Re-posted from: https://bkamins.github.io/julialang/2024/05/31/waw2024.html
Introduction
Next week I organize WAW2024 conference. The event covers various aspects of theoretical and applied modeling of networks.
As an introduction I want to run a simulation of an example problem. Consider a random graph with a probability of an edge between two nodes equal to p. Next, assume that we pick an edge uniformly at random from this graph and then remove two nodes forming this edge from the graph as matched. The question is what is the expected fraction of nodes that are going to be matched by this process.
Today, I will investigate this problem using simulation.
The post was written under Julia 1.10.1, Graphs.jl 1.11.0, and DataFrames.jl 1.6.1.
The simulation
Here is a simulator of our greedy matching process. In the simulation we traverse all edges of the graph in a random order.

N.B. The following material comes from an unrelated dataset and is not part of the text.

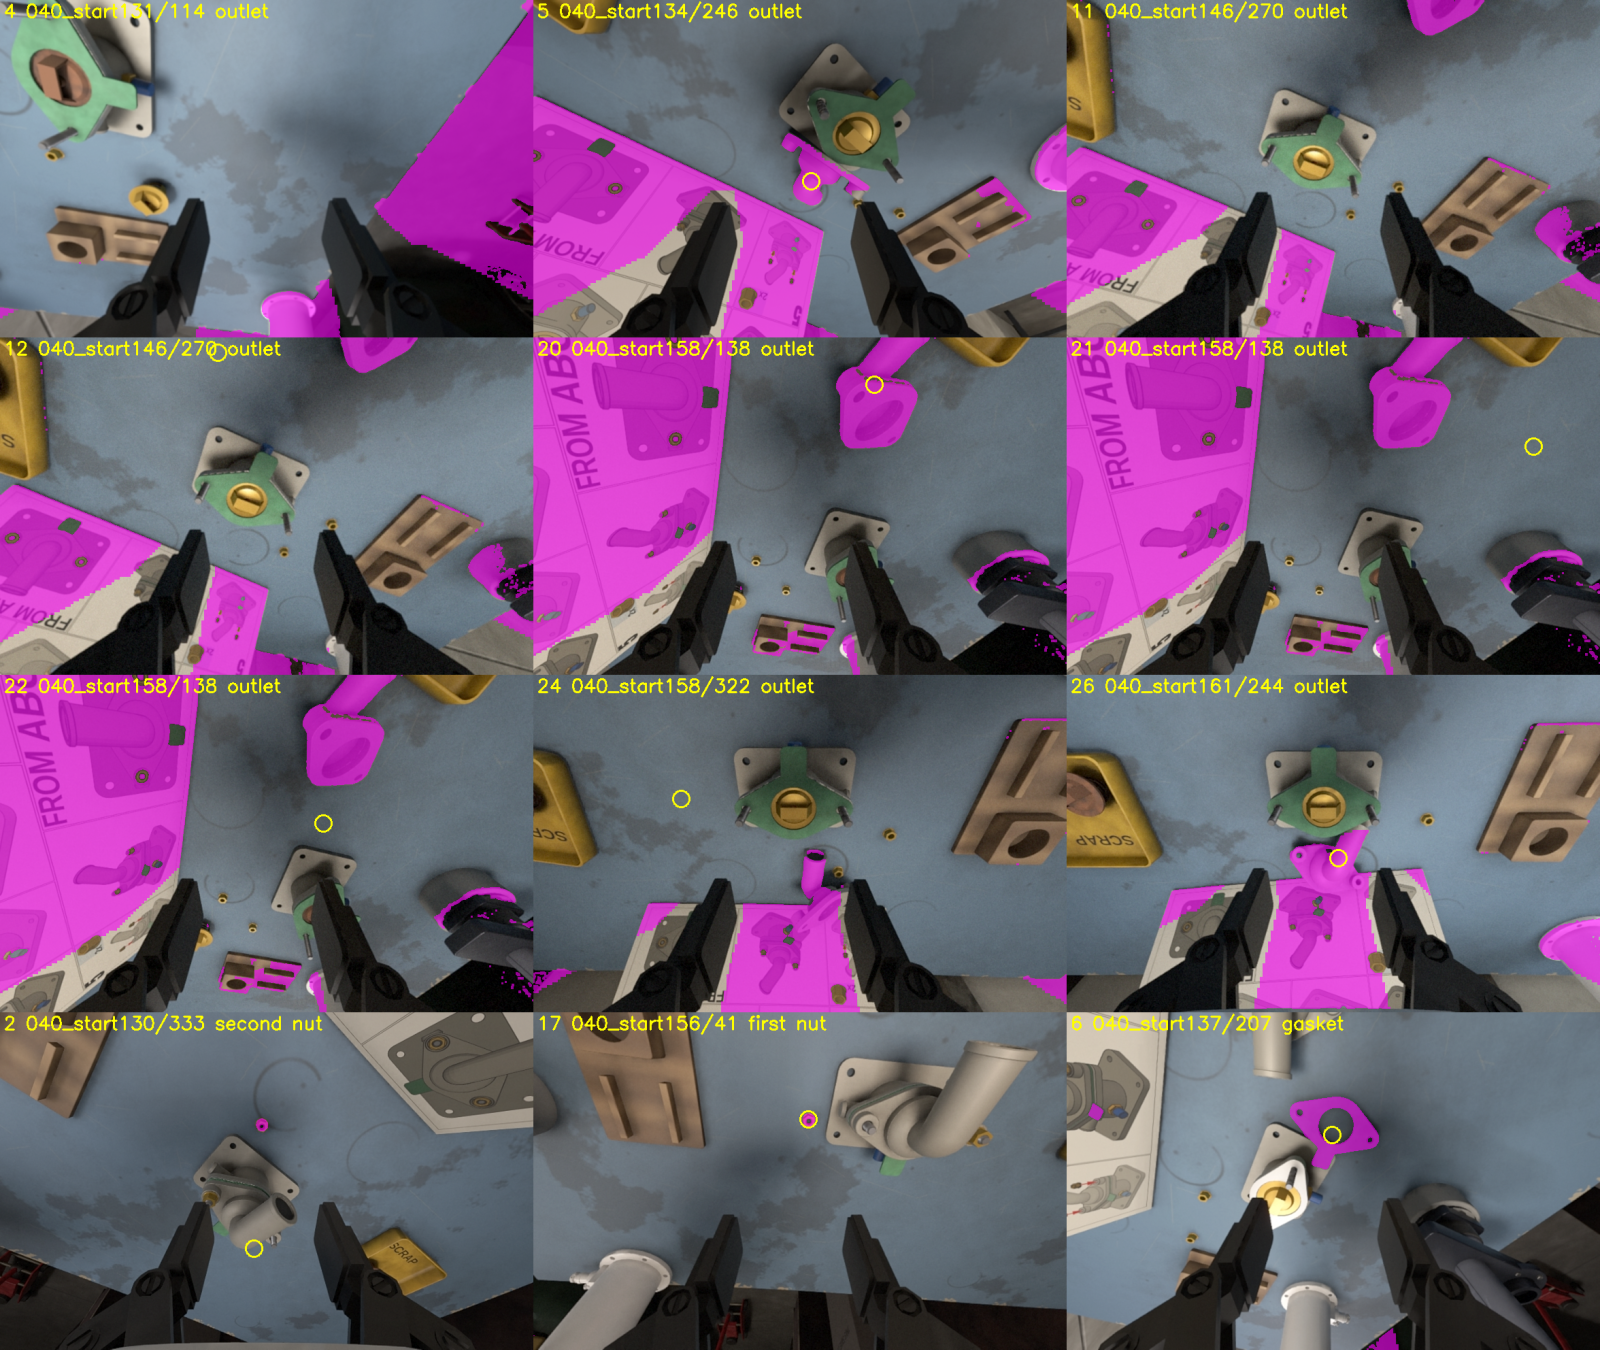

In the matched vector we keep track of which nodes have been already matched.
using Graphs
using Random
using Statistics
function run_sim(n::Integer, p::Real)
g = erdos_renyi(n, p)
matched = fill(false, n)
for e in shuffle!(collect(edges(g)))
n1, n2 = e.src, e.dst
if !(matched[n1] || matched[n2])
matched[n1] = true
matched[n2] = true
end
end
return mean(matched)
end
The experiment
Let us now test our simulator for a graph on 10000 nodes and p varying from 0.00001 to 0.1 (on logarithmic scale).
julia> using DataFrames
julia> df = DataFrame(p=Float64[], rep=Int[], res=Float64[])
0×3 DataFrame
Row │ p rep res
│ Float64 Int64 Float64
─────┴─────────────────────────
julia> ps = [10.0^i for i in -5:-1]
5-element Vector{Float64}:
1.0e-5
0.0001
0.001
0.010000000000000002
0.1
julia> Random.seed!(1234);
julia> @time for p in ps, rep in 1:16
push!(df, (p, rep, run_sim(10_000, p)))
end
79.190585 seconds (438.02 M allocations: 14.196 GiB, 7.13% gc time, 0.36% compilation time)
julia> df
80×3 DataFrame
Row │ p rep res
│ Float64 Int64 Float64
─────┼─────────────────────────
1 │ 1.0e-5 1 0.0948
2 │ 1.0e-5 2 0.094
3 │ 1.0e-5 3 0.097
4 │ 1.0e-5 4 0.0892
5 │ 1.0e-5 5 0.0848
6 │ 1.0e-5 6 0.093
⋮ │ ⋮ ⋮ ⋮
76 │ 0.1 12 0.9992
77 │ 0.1 13 0.999
78 │ 0.1 14 0.999
79 │ 0.1 15 0.999
80 │ 0.1 16 0.9988
69 rows omitted
The simulation took a bit over 1 minute, mainly due to the p=0.1 case which generates a lot of edges in the graph.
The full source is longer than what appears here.